Like you, I find I recover less quickly than I did when I was younger, and am less resilient in other ways. (I'm 69F if that matters, have only been routinely active athletically since my late 40s.) I need to be much more wily about recovery, nutrition, sleep, etc., in order to do my best. In addition, I use interventions like professional massage, physical therapy, and osteopathy to stay as tuned up as possible.
Like you, I also work out with many people who are younger - sometimes collegiate athletes - as well as some around my age. Unlike you, I'm an on-water rower (machines in Winter when my river ices over). While I doubt this is as muscularly intense as CF, it can be a fairly intense/demanding thing along various dimensions. I now do better if I don't row every day, but instead vary activity. That can include other activities that enhance my rowing capability indirectly. But while I care a great deal about performance, my main goals are health, general fitness, and fun. Those goals color my workout plans.
I feel like any workout plan needs to be individualized, which puts me unavoidably in the driver's seat. If I need help, I'm going to look for an astute coach in my sport who is used to working with masters (a.k.a. old people) athletes.
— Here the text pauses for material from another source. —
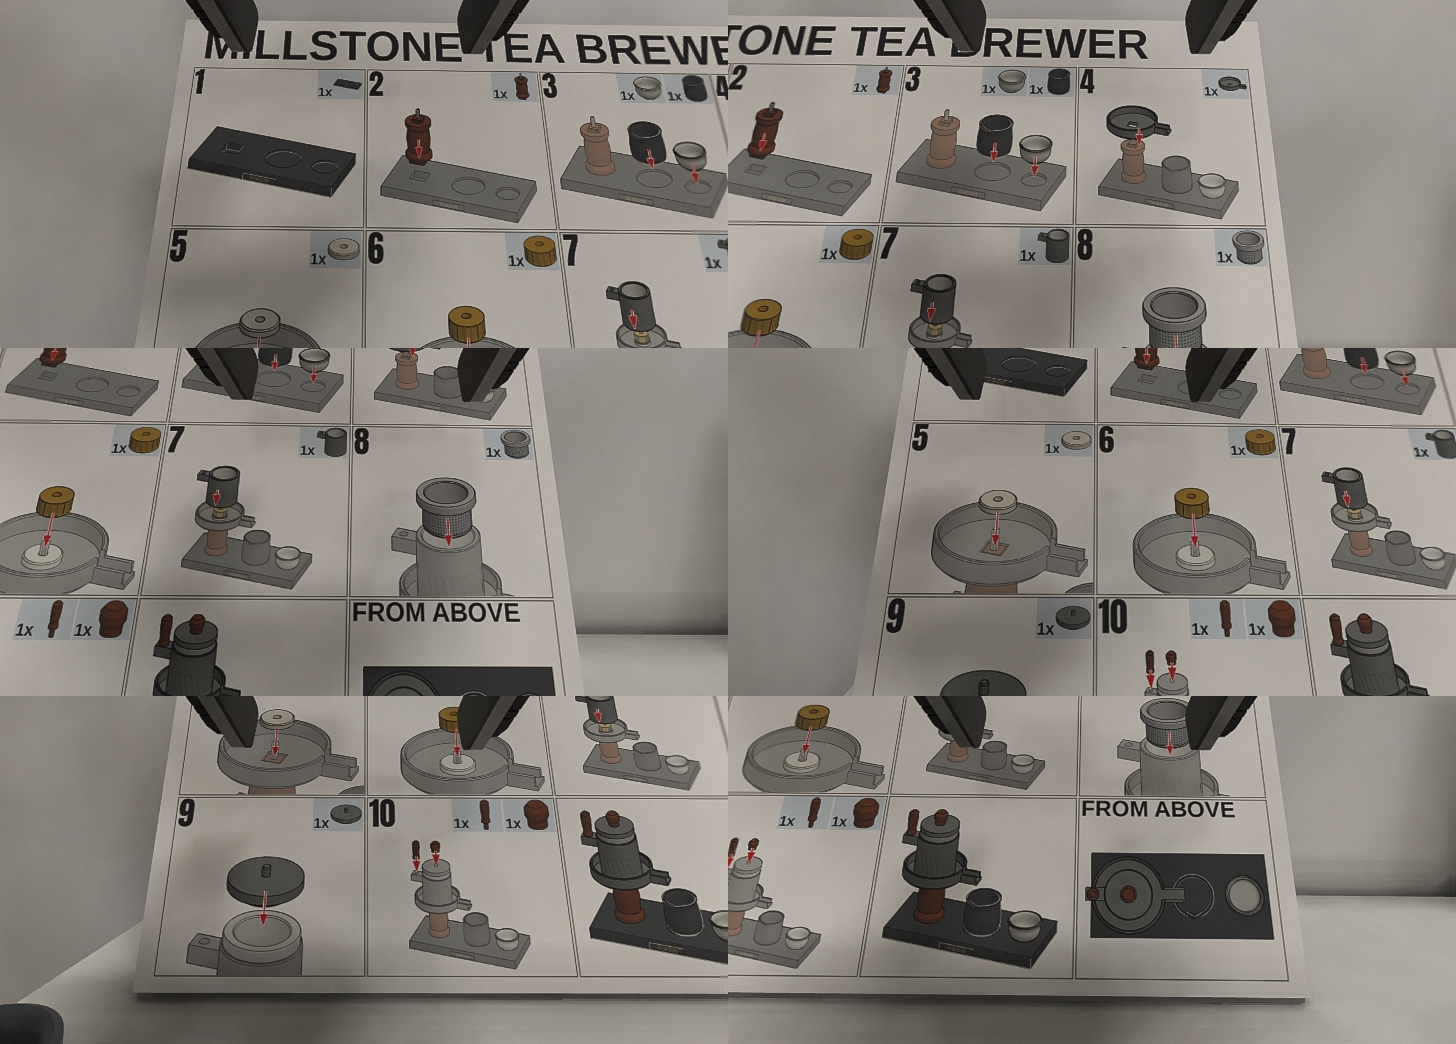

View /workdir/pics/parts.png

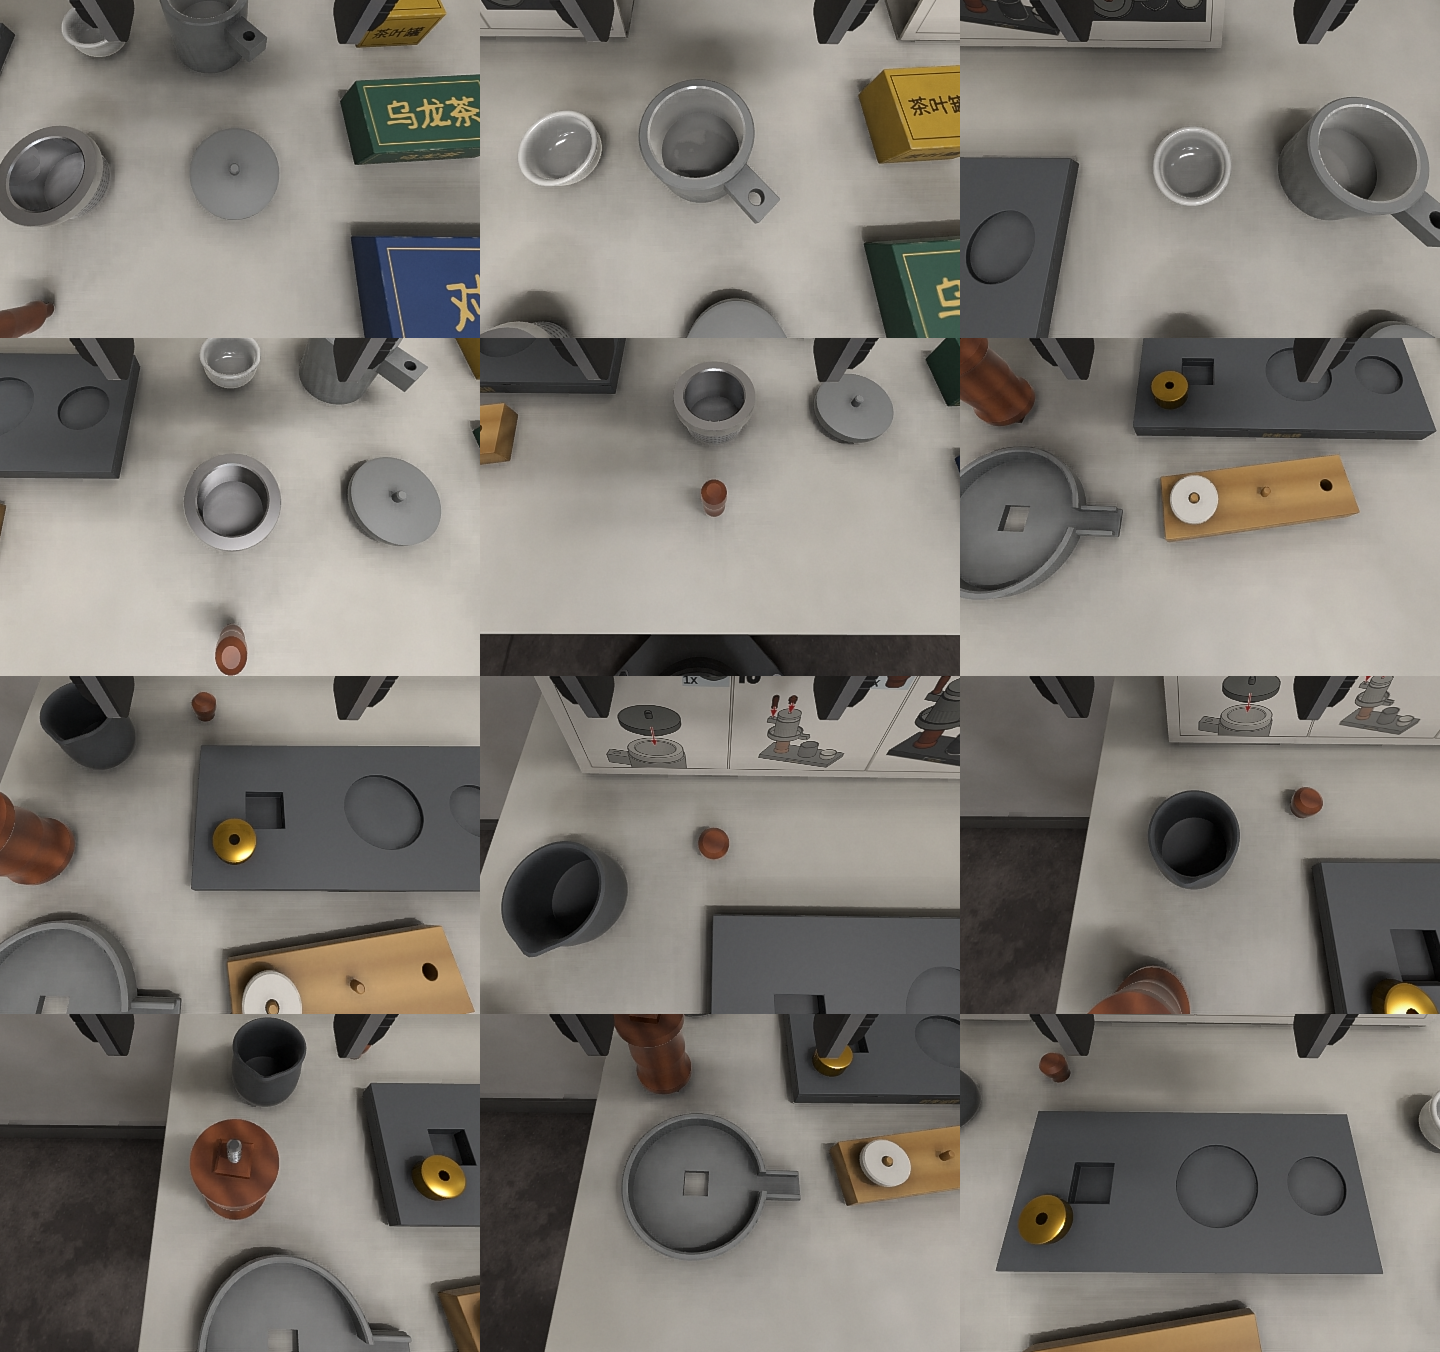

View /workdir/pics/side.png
I don't know how to assess you, at 52, a year into CF. You mention having been active a long time, but you aren't very specific. One of the most important issues in planning training is how to build to an optimal schedule. IMO, a gradual build usually works better. From your post, it's hard for me to tell whether your "constantly sore and inflamed" is a consequence of building up intensity/duration/frequency too fast for your fitness level, or because of exceeding some personal limit (whether age based or otherwise).
You imply but don't explicitly state an interest in weight loss. If you're in a calorie deficit, how big a deficit? That matters. So does nutrition, especially but not exclusively protein. Ditto for hydration, sleep, and more. For me, factors I could ignore or back-burner when younger need to be consistently on point now if I want good results. (Even so, there are limits for me, but I'm 17 years older than you are, among other things.)
I guess what I'm saying is that I think it's going to be hard for anyone else to answer what you should do, even if some other over-50 CF athlete shows up. I feel like the more realistic answer is a hard think about what your most important goals are, in what priority order, and probably some experimentation with what approach delivers you personally and individually the best benefits in those terms. I feel like progress is almost always going to be slower than we wish - at any age! - but that progress is possible.
I'm not saying that I think that's easy. Given that, I'd underscore what I said above about finding some coaching - if possible - from an astute, experienced coach or trainer who's effective at working with older CF athletes.